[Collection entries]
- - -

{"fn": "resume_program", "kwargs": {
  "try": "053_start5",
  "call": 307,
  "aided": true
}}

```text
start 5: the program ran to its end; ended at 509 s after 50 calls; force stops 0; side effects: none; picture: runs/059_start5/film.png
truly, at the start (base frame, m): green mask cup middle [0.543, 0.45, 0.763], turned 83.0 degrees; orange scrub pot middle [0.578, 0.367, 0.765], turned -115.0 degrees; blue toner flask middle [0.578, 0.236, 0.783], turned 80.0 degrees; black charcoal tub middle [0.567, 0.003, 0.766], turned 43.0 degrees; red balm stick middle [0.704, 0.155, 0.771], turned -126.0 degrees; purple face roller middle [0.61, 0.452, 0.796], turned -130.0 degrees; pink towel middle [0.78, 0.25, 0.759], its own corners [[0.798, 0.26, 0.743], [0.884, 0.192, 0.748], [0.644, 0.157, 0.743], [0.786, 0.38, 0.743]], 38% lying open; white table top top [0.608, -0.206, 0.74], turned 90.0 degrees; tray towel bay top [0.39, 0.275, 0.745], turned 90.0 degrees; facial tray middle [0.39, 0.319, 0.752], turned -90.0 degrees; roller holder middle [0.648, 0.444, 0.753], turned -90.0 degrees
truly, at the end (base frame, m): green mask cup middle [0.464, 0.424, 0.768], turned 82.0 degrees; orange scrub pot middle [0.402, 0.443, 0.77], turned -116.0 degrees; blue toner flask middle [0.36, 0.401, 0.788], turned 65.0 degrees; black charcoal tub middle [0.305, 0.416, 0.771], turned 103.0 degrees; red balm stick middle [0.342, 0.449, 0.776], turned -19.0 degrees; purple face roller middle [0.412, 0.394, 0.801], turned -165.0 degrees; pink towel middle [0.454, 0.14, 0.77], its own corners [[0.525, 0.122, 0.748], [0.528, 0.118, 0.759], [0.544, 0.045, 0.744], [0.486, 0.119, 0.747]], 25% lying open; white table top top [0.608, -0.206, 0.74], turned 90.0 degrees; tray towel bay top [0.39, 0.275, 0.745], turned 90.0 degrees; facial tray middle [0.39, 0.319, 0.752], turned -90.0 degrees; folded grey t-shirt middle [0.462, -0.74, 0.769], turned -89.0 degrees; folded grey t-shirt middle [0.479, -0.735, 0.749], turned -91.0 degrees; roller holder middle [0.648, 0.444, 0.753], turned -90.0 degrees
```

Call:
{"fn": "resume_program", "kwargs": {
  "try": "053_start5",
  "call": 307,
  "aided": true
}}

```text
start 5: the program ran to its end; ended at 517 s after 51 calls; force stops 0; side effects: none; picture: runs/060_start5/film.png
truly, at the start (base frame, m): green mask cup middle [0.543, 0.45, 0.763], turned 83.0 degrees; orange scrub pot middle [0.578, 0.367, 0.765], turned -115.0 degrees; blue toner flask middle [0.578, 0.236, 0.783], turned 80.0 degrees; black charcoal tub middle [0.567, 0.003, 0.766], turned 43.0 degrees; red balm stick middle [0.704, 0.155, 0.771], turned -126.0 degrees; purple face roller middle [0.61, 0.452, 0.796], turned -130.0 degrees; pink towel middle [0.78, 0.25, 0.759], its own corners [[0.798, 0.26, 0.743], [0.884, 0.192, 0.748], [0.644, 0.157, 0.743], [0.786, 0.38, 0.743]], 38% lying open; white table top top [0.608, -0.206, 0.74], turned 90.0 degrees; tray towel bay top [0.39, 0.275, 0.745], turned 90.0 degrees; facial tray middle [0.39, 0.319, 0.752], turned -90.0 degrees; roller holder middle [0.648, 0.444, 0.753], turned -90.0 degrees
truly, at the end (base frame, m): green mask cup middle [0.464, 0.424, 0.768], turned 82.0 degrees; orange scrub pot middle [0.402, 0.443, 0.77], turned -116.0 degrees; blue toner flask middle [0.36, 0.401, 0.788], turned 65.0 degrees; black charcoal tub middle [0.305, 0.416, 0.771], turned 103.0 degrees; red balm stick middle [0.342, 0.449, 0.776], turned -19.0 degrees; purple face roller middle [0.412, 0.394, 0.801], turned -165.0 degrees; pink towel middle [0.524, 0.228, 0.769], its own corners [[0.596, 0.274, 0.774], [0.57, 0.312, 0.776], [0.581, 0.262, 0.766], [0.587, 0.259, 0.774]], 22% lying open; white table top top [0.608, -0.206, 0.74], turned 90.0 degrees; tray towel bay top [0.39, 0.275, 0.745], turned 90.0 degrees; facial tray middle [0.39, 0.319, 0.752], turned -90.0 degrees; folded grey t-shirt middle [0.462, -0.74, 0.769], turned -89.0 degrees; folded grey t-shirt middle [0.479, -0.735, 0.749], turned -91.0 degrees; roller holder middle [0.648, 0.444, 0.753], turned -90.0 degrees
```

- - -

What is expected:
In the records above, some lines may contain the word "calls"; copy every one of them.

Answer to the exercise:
start 5: the program ran to its end; ended at 509 s after 50 calls; force stops 0; side effects: none; picture: runs/059_start5/film.png
start 5: the program ran to its end; ended at 517 s after 51 calls; force stops 0; side effects: none; picture: runs/060_start5/film.png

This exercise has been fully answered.